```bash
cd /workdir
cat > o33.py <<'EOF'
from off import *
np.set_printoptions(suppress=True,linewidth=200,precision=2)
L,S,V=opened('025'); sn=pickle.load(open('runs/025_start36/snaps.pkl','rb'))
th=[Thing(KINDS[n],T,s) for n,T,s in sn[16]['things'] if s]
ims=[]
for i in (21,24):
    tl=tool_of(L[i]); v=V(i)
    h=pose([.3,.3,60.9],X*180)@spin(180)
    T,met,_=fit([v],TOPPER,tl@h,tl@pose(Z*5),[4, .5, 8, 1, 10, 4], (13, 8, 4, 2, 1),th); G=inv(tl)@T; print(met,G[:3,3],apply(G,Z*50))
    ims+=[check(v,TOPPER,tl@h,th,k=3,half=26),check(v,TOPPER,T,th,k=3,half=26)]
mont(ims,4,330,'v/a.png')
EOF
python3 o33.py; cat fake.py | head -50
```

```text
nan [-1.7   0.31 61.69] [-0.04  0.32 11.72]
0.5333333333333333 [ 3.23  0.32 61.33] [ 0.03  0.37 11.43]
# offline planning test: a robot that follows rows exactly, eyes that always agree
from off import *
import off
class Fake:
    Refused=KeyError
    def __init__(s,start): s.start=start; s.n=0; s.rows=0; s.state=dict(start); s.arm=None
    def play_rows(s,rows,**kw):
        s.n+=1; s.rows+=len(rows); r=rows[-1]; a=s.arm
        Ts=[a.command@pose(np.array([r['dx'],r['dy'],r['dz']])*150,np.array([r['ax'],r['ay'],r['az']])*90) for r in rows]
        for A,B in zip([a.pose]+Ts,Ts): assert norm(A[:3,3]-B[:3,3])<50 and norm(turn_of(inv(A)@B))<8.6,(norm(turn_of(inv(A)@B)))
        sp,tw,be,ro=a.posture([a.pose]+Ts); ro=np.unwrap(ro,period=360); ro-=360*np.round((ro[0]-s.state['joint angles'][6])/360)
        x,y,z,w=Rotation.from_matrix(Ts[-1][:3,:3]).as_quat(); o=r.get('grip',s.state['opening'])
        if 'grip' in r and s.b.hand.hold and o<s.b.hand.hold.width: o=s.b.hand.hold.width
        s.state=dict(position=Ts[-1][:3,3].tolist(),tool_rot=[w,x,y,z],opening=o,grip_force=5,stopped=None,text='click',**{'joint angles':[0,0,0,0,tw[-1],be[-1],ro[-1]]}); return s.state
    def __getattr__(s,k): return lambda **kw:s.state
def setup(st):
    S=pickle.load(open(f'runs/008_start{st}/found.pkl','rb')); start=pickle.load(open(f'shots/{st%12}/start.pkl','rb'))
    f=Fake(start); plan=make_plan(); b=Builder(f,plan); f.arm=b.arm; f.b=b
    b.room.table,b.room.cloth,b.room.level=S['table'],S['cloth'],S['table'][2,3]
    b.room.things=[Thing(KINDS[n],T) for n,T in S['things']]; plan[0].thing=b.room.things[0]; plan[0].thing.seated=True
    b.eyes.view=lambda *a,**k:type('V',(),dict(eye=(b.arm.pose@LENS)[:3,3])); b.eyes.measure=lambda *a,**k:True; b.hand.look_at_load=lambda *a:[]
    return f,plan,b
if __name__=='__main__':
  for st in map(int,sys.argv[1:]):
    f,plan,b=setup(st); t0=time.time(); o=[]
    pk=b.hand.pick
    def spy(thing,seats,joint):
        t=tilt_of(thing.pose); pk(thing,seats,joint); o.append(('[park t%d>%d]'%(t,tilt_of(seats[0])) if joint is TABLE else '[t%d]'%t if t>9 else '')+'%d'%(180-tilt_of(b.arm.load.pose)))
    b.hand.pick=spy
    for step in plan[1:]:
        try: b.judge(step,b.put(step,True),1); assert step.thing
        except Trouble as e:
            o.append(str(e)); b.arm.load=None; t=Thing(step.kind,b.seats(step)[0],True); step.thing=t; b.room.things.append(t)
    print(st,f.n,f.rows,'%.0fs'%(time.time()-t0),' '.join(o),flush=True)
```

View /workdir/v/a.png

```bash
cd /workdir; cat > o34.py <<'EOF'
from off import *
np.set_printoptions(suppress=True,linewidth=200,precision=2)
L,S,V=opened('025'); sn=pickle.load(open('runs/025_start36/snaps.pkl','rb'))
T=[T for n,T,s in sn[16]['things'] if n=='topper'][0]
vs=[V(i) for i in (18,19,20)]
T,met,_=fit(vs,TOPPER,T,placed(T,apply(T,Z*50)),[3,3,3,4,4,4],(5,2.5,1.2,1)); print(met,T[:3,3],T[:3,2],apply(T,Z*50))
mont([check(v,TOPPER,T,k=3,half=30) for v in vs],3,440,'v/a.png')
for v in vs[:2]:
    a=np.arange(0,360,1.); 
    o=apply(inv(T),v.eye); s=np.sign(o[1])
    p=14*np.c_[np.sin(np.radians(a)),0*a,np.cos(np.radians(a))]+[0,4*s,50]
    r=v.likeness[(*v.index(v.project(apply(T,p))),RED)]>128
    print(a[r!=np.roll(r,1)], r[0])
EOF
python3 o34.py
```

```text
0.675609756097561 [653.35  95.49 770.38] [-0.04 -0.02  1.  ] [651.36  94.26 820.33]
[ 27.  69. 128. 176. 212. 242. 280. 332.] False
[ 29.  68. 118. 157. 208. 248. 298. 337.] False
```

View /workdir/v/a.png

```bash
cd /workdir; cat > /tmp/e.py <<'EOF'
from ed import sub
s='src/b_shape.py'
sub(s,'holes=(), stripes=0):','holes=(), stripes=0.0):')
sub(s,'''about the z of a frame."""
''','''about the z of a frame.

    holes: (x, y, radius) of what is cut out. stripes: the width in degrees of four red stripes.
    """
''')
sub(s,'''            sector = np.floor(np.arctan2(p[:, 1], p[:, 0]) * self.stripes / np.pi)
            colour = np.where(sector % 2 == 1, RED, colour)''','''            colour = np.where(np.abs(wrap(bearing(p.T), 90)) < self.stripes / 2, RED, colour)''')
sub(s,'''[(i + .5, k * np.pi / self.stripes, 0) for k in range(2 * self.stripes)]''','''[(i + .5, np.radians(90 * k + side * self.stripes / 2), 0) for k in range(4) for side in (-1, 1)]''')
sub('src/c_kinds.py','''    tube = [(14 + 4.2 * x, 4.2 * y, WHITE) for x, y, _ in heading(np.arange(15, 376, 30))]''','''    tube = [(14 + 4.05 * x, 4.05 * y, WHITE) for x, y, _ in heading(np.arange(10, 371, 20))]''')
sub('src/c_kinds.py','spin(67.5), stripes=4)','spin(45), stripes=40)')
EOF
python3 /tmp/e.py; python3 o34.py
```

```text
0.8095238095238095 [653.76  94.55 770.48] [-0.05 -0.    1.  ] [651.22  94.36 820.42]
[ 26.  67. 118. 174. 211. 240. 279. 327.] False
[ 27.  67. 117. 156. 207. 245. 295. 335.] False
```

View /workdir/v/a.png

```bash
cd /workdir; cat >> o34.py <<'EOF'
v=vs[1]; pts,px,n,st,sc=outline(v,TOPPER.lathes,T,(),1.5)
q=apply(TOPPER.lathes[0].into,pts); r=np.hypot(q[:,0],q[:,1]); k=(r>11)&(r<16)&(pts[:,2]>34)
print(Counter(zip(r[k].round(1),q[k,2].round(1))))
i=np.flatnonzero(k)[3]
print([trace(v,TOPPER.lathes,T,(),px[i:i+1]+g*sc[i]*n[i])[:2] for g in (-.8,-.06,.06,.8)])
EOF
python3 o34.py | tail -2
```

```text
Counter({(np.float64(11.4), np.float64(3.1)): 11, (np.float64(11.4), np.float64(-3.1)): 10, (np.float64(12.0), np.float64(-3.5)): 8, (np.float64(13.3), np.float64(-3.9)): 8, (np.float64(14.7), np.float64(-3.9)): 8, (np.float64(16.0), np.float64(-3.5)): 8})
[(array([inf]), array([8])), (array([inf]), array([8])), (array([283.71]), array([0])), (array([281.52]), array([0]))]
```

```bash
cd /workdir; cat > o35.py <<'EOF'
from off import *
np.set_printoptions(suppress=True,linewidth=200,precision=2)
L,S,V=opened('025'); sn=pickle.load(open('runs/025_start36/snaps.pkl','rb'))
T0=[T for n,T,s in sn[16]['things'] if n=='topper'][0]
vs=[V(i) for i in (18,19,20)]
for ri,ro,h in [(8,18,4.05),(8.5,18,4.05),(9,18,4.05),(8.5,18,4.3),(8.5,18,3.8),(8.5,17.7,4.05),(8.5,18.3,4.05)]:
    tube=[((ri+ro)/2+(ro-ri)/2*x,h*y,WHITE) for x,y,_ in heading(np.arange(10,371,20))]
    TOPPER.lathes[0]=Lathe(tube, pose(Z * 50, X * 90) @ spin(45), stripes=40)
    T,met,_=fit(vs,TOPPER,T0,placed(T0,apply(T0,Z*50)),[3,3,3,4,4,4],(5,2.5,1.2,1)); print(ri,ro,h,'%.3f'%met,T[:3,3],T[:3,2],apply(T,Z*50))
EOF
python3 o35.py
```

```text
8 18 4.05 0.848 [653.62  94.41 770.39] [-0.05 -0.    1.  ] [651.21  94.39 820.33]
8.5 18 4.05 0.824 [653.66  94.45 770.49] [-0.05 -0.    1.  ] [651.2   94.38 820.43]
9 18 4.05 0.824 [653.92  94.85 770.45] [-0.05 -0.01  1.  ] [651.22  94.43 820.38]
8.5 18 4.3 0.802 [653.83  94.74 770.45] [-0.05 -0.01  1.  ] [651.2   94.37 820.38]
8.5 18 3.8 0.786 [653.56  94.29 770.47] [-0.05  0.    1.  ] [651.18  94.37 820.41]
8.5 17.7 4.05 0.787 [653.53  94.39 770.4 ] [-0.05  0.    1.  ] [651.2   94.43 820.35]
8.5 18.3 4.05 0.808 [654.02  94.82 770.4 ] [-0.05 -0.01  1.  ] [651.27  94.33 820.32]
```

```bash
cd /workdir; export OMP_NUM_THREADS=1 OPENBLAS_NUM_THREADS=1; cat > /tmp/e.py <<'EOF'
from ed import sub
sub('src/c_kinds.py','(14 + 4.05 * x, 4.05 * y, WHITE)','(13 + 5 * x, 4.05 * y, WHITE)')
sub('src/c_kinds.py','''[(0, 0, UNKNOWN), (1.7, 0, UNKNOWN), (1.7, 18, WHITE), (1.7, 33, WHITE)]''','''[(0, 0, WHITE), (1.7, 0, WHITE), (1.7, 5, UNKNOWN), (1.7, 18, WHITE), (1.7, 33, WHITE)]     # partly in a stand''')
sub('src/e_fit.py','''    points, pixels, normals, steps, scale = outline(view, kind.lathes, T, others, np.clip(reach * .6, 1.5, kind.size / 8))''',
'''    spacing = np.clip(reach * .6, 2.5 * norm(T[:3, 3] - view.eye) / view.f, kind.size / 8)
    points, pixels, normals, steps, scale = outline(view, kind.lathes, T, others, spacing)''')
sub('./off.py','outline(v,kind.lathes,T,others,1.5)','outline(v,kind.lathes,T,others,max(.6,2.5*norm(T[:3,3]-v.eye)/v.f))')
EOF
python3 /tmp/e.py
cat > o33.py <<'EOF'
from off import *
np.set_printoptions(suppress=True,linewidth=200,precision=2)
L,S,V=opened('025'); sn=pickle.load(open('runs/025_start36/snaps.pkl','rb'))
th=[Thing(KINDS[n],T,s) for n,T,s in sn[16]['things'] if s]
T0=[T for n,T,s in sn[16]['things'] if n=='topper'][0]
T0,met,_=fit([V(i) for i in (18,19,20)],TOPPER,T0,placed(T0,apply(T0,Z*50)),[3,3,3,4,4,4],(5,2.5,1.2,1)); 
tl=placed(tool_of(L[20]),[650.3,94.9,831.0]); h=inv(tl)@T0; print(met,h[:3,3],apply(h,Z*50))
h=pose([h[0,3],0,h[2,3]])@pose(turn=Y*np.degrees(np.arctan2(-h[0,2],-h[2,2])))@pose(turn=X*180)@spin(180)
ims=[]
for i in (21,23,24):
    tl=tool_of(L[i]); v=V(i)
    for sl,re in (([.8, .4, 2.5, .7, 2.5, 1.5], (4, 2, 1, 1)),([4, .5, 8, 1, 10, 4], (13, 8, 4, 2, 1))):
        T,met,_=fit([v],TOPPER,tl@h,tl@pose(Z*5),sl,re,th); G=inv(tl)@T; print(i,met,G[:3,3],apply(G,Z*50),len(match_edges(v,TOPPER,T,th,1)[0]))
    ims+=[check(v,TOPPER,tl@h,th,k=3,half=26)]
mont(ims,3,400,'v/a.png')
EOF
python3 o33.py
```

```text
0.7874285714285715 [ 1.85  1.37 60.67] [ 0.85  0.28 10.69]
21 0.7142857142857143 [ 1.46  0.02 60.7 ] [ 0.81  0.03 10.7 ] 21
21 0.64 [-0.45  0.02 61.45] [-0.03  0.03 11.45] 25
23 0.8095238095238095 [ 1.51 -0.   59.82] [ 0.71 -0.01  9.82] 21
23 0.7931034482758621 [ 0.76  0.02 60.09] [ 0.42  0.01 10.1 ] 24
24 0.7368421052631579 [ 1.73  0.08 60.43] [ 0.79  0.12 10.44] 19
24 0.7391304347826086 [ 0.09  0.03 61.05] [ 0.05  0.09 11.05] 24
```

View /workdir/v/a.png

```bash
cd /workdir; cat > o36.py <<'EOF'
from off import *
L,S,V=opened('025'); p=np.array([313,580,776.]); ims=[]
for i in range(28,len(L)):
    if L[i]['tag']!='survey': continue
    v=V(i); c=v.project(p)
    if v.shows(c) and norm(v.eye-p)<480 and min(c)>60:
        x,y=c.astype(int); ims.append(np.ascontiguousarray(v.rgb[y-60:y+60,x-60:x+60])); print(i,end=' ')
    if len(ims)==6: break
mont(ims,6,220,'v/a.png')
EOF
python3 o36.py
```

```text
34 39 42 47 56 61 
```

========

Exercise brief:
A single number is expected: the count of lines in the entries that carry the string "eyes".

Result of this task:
2